ハマスのイスラエル攻撃はここ数十年のうち最も激しい紛争を引き起こしている。西側諸国はこの攻撃を批判。パレスチナ武装組織ハマスのスポークスマンは、最大産油国であるイランの支持を受けているとしたが、イランは8日国連安全保障会議の場で関与を否定。イブラヒム・ライシ大統領はハマスの攻撃への支持を表明している。
9日イスラエルは米国の石油大手シェブロンに対し、ガザ地区からは砲撃の射程内に位置するイラン北部沿岸のガス田タマルでの生産停止を指示した。イスラエルのエネルギー相は、国内の需要を十分満たす供給があるとする一方、イスラエル最大の沿岸ガス田リヴァイアサンは通常通り稼働を継続するという。
イスラエルやパレスチナ自治区は石油産出地域ではないが、中東が世界のほぼ3分の1を担っている。専門家は、イランやサウジアラビア等の近隣の産油国に紛争の影響が拡大するとの懸念から、石油価格が上昇したとみている。2022年2月のロシアのウクライナ侵攻後は石油価格が上昇し、昨年6月には1バレルあたり120ドル台を更新した。
今後事態はどのような展開になるのか不透明なため、クライシスの際に投資家が購入する財務省長期債券やドルへの投資が増えるとみられている。イスラエルの中央銀行は9日、為替安定維持のため300億ドルの外貨を売却すると発表。

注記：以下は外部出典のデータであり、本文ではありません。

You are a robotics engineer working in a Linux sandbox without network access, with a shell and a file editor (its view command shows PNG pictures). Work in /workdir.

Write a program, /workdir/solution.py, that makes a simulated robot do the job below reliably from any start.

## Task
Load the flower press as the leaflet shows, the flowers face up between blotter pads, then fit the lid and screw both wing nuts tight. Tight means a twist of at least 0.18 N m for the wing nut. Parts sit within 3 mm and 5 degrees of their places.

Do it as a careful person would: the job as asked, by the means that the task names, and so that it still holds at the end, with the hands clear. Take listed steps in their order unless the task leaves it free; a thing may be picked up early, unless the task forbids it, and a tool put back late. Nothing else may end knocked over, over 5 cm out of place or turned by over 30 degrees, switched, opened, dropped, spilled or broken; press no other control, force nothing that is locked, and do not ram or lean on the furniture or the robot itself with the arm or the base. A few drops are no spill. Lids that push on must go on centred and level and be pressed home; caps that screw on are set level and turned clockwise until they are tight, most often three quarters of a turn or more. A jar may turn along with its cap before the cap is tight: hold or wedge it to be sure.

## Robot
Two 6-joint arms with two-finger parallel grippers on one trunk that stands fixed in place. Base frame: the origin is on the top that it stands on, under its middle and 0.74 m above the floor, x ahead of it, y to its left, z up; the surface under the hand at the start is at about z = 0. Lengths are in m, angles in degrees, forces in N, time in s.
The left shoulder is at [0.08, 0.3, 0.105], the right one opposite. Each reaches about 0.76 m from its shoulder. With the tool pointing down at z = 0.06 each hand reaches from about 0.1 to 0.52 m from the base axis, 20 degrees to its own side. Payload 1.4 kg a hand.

主要産油国のサウジアラビアは7月、1日あたり100万バレルの減産を発表。他のOPECプラス加盟国も減産継続に合意した。OPECプラスは世界の原油の40%を占めており、その決定は石油価格に大きな影響を与える。
同日付米『CNBC』:「イスラエル・ハマス紛争で石油価格上昇」
先週イスラム武装組織ハマスがガザ地区でイスラエルへの奇襲をかけたことから、石油価格が3%以上上昇した。
しかし専門家によると、ガザやイスラエルは石油の産出量がそれほど多くないため、紛争への第三者の介入がない限りは、全体的な石油市場や天然ガスの価格への影響は限られたものになるとみられている。
一方のロシアは石油や天然ガス輸出の中心に位置している。ただしイランは不確定要素であり、イスラエルの攻撃ではハマスを称賛し支持する姿勢をみせたが、関与は否定している。
気温が下がる時期のため、石油価格は上昇する傾向にあり、今後数ヶ月は紛争悪化の場合に備え状況を見守る必要がある。